I can’t be the perfect judge of myself, but I know where my heart is, so to speak. I know my intentions, and I know what therapists have told me. For starters, one doesn’t go to therapy for two decades if he thinks he is right about everything. But, that’s not going to solve all problems. Because I always assume I might be wrong, that helps keep me going, in an atypical way, I suppose.
And, despite many mistakes and wrong conclusions, I always want to know what is right and good. It’s not just for me, but for everyone. I don’t understand why anyone would want to continue to be wrong only from their apathy, spite, or arrogance. My therapists tell me most people don’t care as much as I do. But, that won’t deter me, though I usually end up crashing before I can do much good.
You can be both right and wrong. You can be right about yourself and wrong about others. Or, you can be incorrect about yourself and correct about others. There are many layers to truth, and there are many details. Some details are more important than others, but the importance may be different for each person. Therefore, the truth you seek may not be exactly what others are seeking. However, everyone can seek an overall truth together.
Everyone can decide what will be their motivation.
If you’re going to be wrong, be so for a right reason!

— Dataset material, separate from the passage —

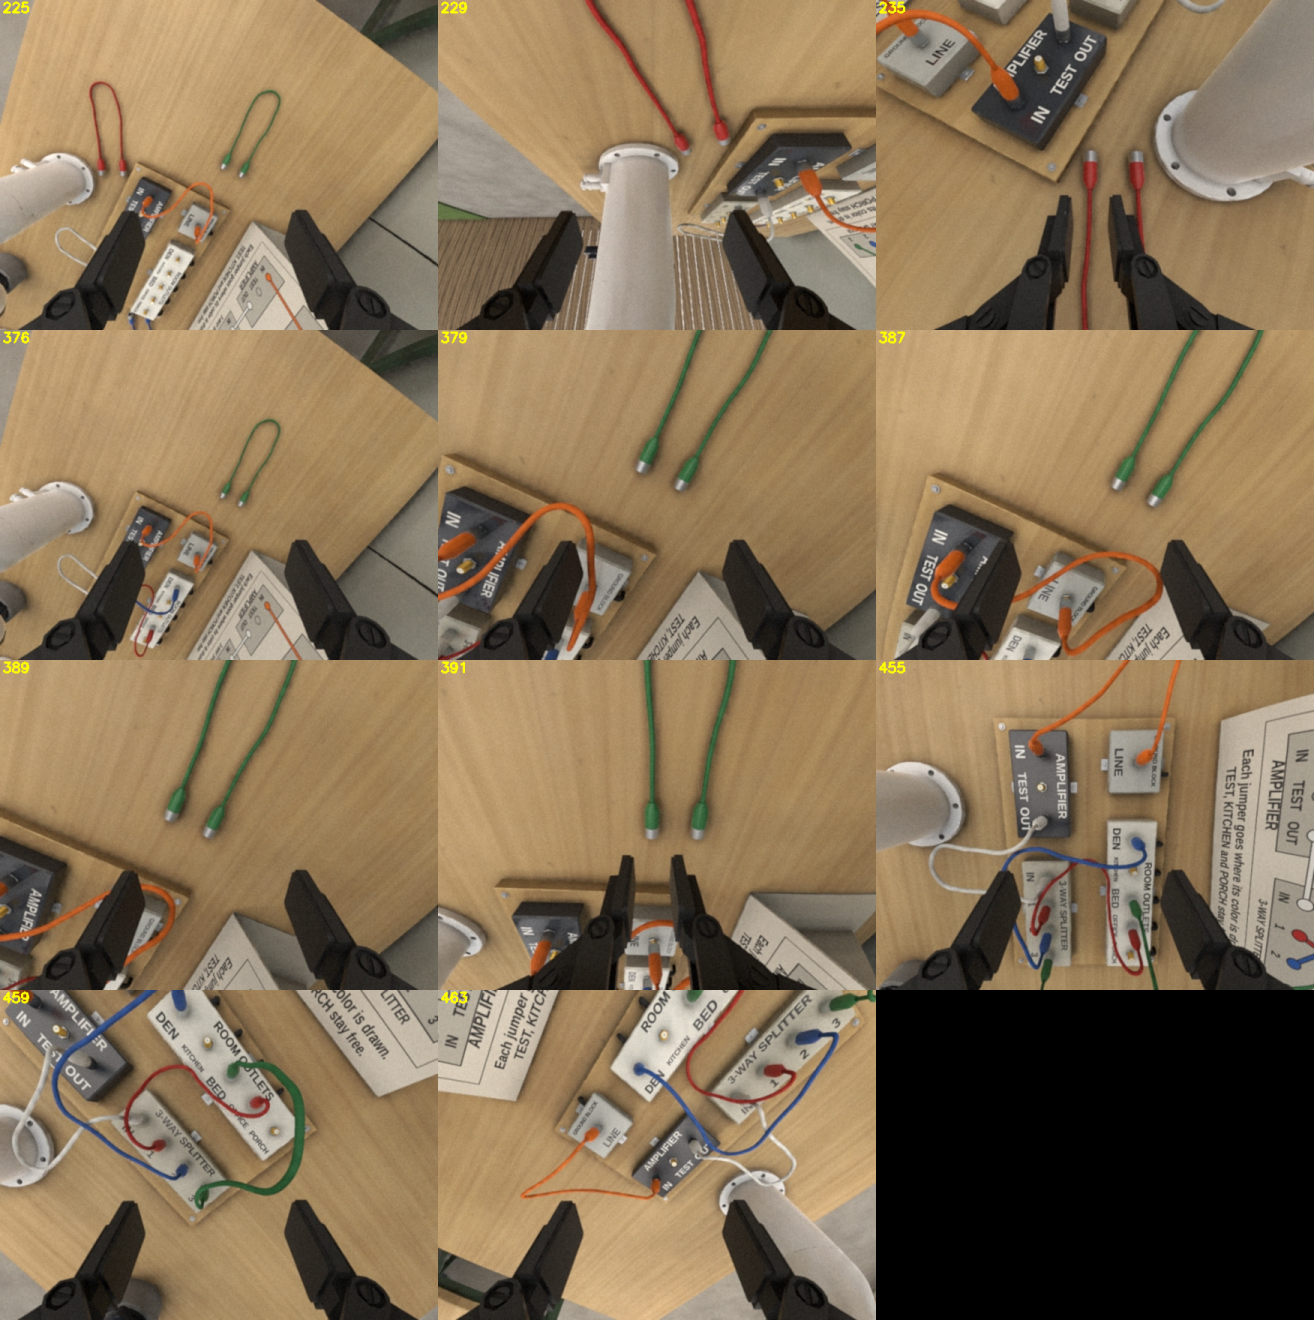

Be wrong because you care too much. Don’t be wrong because you don’t care enough. I’ve been told I’m too empathetic. That might be true. It’s also who I am, and I’m likely to make more mistakes in the future because I “care too much.” But, I accept this and know to be more vigilant.
Eventually, motivations do become clearer, the “dust settles,” and people can reflect on what they have done or left undone. What will I do? What will you do?
The truth is often just one thought away, but that thought may be with another person or several people.
I hope everyone will find a way to get the truth they deserve, for others and themselves. If, for no other reason because it’s the right thing to do.